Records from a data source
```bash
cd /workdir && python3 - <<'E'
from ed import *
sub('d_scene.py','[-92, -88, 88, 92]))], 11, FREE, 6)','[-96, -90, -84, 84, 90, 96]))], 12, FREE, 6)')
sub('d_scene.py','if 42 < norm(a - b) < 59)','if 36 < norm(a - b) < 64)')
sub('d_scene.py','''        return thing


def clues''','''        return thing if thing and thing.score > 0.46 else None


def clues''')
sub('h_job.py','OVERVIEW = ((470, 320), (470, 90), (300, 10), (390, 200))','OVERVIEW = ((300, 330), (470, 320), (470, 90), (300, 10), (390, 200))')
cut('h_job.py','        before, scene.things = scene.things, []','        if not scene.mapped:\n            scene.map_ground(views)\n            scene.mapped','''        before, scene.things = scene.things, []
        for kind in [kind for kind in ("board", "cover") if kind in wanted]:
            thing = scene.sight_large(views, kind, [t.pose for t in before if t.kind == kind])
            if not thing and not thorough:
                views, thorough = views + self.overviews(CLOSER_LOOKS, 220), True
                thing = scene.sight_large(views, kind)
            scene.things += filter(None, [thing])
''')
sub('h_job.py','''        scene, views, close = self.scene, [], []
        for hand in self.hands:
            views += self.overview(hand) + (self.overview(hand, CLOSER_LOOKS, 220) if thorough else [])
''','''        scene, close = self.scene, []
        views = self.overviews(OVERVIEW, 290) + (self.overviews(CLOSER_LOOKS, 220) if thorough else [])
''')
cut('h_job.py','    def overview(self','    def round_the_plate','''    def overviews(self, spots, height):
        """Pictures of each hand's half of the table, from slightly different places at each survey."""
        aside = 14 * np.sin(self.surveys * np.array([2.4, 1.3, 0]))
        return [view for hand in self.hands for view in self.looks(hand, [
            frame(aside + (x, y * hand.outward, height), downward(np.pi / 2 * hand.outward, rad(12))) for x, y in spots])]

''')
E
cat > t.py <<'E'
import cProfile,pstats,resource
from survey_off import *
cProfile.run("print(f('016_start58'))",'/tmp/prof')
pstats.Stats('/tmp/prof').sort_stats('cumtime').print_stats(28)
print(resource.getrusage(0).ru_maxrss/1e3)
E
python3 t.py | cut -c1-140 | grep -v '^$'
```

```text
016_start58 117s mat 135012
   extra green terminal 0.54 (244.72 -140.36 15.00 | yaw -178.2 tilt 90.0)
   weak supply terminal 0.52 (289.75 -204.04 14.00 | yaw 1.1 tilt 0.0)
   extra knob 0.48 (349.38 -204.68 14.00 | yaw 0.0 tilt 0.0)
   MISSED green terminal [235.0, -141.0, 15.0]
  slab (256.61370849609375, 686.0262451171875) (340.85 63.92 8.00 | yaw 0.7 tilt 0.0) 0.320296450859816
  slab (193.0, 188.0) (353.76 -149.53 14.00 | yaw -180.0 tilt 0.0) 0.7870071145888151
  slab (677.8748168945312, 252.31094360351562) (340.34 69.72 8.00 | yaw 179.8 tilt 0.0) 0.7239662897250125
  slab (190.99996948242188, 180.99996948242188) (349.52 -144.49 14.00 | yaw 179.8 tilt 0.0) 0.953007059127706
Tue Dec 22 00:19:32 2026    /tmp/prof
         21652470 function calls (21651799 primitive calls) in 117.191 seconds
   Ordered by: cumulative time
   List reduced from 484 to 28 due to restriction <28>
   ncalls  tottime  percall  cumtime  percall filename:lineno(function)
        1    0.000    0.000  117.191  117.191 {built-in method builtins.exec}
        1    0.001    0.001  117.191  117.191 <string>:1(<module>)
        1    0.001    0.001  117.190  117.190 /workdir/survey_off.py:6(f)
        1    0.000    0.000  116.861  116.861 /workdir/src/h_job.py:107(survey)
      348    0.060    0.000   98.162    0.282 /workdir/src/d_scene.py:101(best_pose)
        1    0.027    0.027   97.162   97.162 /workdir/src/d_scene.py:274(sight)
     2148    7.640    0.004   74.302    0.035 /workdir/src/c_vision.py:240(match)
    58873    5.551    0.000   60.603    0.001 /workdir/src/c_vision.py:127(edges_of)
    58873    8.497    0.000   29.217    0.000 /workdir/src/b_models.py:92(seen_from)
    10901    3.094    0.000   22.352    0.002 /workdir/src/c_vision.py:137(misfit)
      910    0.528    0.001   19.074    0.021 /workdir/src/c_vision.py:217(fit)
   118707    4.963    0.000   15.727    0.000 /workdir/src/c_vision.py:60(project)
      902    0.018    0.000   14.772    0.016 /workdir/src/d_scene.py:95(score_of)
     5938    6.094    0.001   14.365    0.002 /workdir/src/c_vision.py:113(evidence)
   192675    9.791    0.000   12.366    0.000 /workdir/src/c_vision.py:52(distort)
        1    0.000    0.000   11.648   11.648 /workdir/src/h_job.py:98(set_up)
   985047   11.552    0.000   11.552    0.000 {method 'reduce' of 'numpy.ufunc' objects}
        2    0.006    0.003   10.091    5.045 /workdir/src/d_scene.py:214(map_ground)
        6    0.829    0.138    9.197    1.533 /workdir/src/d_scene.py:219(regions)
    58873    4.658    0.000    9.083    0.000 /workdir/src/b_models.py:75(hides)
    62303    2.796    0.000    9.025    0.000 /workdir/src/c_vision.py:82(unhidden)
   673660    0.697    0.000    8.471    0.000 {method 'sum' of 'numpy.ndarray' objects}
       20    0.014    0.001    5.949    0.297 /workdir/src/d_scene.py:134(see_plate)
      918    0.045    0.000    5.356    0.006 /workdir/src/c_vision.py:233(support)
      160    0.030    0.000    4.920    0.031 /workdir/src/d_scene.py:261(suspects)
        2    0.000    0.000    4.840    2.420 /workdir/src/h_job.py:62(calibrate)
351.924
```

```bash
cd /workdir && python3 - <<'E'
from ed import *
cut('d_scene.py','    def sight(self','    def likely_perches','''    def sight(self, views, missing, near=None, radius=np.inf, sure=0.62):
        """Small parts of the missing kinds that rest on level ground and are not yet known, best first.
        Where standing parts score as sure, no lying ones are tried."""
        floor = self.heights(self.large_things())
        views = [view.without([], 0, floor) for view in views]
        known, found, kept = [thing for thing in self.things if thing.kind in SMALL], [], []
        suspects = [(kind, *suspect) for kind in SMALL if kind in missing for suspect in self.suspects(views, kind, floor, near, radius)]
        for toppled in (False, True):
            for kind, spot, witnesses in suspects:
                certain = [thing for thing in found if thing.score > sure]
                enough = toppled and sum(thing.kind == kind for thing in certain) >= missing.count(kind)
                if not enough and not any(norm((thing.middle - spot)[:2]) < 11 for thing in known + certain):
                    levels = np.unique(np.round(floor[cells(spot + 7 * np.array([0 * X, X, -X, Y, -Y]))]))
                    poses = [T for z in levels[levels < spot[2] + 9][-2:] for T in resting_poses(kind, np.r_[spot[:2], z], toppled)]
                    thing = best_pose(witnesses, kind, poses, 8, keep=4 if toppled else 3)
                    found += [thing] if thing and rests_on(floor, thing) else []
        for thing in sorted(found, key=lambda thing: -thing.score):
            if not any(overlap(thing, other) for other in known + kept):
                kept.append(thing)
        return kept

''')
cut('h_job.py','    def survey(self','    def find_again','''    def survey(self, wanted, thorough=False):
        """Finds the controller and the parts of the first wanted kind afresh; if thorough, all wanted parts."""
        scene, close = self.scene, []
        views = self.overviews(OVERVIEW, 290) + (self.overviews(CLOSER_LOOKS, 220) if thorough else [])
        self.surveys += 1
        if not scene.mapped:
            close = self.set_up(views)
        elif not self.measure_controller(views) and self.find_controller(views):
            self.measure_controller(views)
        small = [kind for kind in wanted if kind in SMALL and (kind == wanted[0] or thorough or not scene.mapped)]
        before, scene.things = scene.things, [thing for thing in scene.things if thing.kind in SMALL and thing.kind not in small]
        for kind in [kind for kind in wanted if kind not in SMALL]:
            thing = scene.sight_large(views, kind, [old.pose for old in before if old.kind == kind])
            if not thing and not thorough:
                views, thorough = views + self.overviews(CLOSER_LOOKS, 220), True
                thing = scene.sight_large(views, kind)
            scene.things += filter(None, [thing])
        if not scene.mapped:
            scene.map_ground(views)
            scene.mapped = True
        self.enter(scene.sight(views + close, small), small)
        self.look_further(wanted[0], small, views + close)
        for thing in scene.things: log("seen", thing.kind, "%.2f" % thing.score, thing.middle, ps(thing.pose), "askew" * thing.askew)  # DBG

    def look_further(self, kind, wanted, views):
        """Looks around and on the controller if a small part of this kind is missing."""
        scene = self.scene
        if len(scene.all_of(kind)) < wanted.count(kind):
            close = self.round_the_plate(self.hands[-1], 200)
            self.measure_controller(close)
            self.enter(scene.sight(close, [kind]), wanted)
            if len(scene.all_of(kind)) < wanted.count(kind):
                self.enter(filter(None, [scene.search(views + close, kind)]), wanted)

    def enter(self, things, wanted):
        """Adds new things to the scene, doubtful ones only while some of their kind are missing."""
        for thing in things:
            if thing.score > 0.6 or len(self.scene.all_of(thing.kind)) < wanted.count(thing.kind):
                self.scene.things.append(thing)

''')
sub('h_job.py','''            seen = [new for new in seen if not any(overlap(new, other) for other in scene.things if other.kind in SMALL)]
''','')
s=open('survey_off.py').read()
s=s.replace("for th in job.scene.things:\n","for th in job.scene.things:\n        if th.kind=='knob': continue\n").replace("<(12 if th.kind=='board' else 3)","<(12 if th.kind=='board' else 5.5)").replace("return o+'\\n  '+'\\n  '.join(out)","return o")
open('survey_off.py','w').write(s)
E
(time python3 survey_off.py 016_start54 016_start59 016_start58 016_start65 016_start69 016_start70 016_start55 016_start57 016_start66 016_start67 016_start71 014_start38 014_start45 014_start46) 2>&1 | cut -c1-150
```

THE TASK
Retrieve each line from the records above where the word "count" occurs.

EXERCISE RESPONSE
                enough = toppled and sum(thing.kind == kind for thing in certain) >= missing.count(kind)
        if len(scene.all_of(kind)) < wanted.count(kind):
            if len(scene.all_of(kind)) < wanted.count(kind):
            if thing.score > 0.6 or len(self.scene.all_of(thing.kind)) < wanted.count(thing.kind):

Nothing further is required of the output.